Opinion
Submitted May 3, 1938 —
Decided September 13, 1938.
1. Relator, a member of the police department of a municipality, was retired on half pay. Chapter 160 of the laws of 1920, creating such pension fund, was later amended so that the municipality was required first to deduct 2 per cent. of such pension and then 4 per cent. thereof, such deductions to be used to form a fund for the dependents of such retired policeman. Held, that such deductions are mandatory under the statute in question, and that the municipality had no discretion in obeying such mandate.
2. The deductions for dependents from pensions paid to retired members of the police and fire departments of a municipality are required to be made whether such retired member has any dependents or not; and while there may be some seeming injustice in making such deductions from a pensioner who has no dependents and is not likely to have any, such situation is one which the legislature only has the power to cure.
On mandamus.
Before BROGAN, CHIEF JUSTICE, and Justices BODINE and HEHER.

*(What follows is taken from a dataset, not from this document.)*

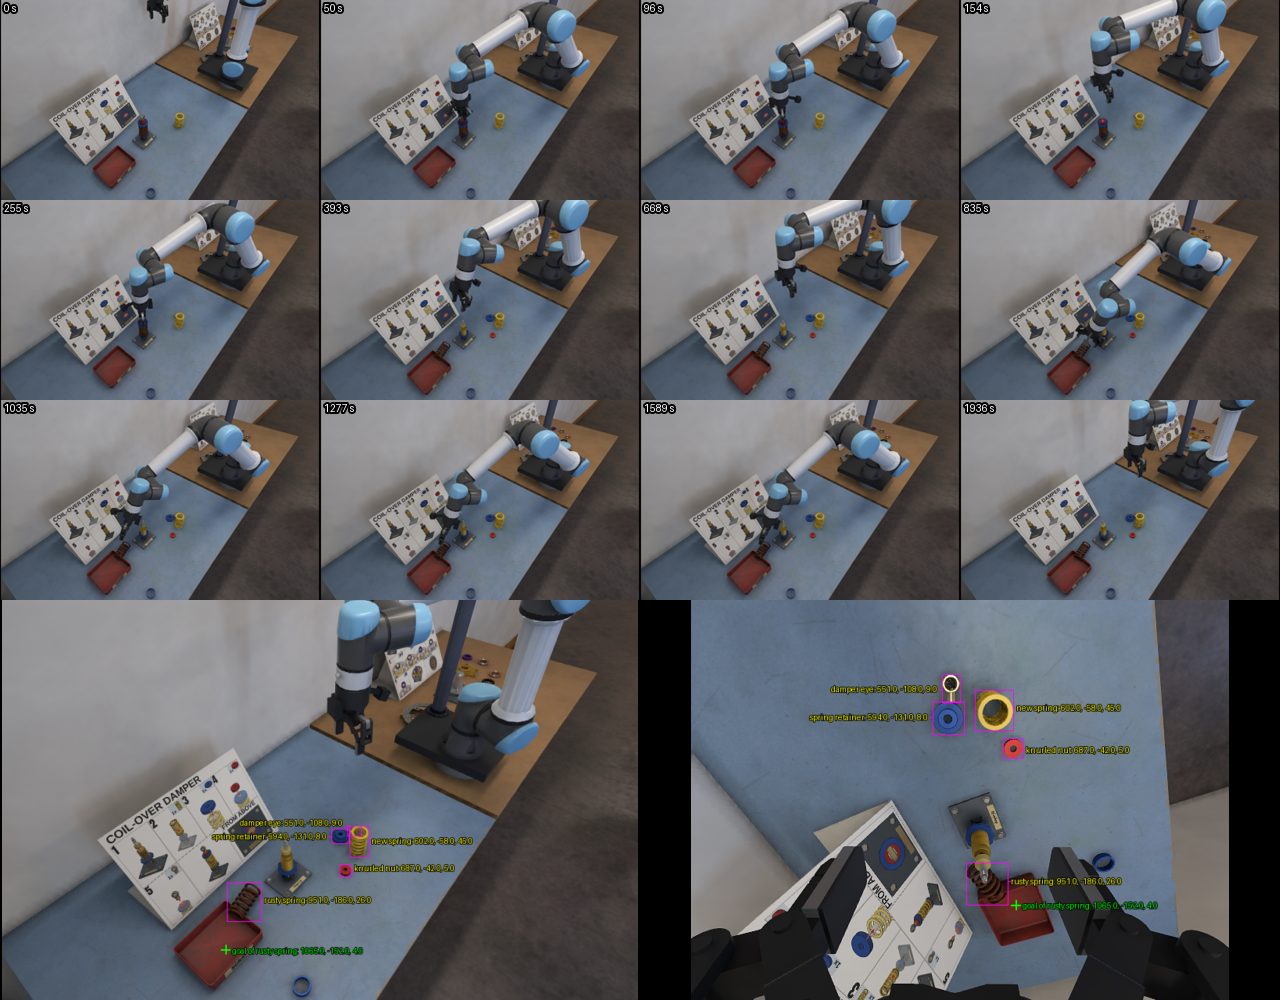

For the relator, Alex. P. Schuenemann, 3d ( Horace G. Brown, of counsel).
For the respondent, Firmin Michel.
This is an action on mandamus. The facts upon which the alternative writ was awarded are admitted by the return. A demurrer was filed by the relator.
The facts are as follows: The relator, James R. Clay, served as a member of the police department of the city of Camden from July 1st, 1905, until July 2d 1928, when, as a police sergeant, receiving a monthly salary of $185, he was retired at half pay. He received such pension ($92.50 per month) until April 1st, 1933; thence until January 15th, 1938, two per cent. was deducted therefrom; thereafter four per cent. was deducted therefrom. The respondent alleges that the first deduction of two per cent. was made under the authority of section 4, chapter 160, Pamph. L. 1920, as amended by chapter 185, Pamph. L. 1928, and the four per cent. deduction made by virtue of the amendment of 1935 (chapter 171) Rev. Stat. 43:16-5, and that the deductions are mandatory.
It is admitted that the relator is sixty-seven years of age, has never been married, and has no dependents; that he neither consented to nor authorized the deductions. He says that having no dependents deductions should not be made in his case, and prays that henceforth the amount of his pension be paid him without deductions and, further, that there be repaid to him the total of deductions already made.
As to a refund, we are of the opinion that the claimant is in laches. Deductions were made beginning April 1st, 1933, and he waited five years before seeking relief from what he now says was an illegal exaction from his pension money. An estoppel by conduct, as to past deductions, exists. The main question in the case, however, concerns present and future deductions.
It is true, as relator claims, that after his death no pension benefit could come to any woman he might now marry since the statute, supra (43:16-3, 16-4) provides that no such claim, by a widow of a deceased member of the pension fund, shall be honored if the parties were married after the "member" shall have retired and shall have reached fifty years of age which, of course, would be the situation in this case. It is clear that such widow would have no claim. But suppose there were children born of such marriage — quaere, would they have a valid claim arising out of their father's contributions to the pension fund?
The statutory provisions, as we read them, provide that deduction shall be made from pension money after the member's retirement as well as deductions from salary before retirement (43:16-3). The objection of the relator is that any deduction from his pension money is unjust since he has no dependents and says he can have none. That he has no dependents now is admitted; that he can have none who may be benefited cannot be admitted, as we pointed out above. It is not optional with a pensioner to pay or not to pay out of pension the amount of the deductions fixed by the statute (43:16-3; 43:16-5). Whalen v. Pension Commission, c., 7 N.J. Mis. R. 964 ; affirmed, 107 N.J.L. 198 .
It may be that the relator may never have a dependent who could profit under the pension plan outlined by the statute. If this turns out to be the fact it is a situation perhaps that the legislature did not foresee — a casus omissus — but the general language of the act comprehends the relator as well as those members or pensioners who have dependents in esse.
The writ is dismissed and judgment will be for the respondent with costs.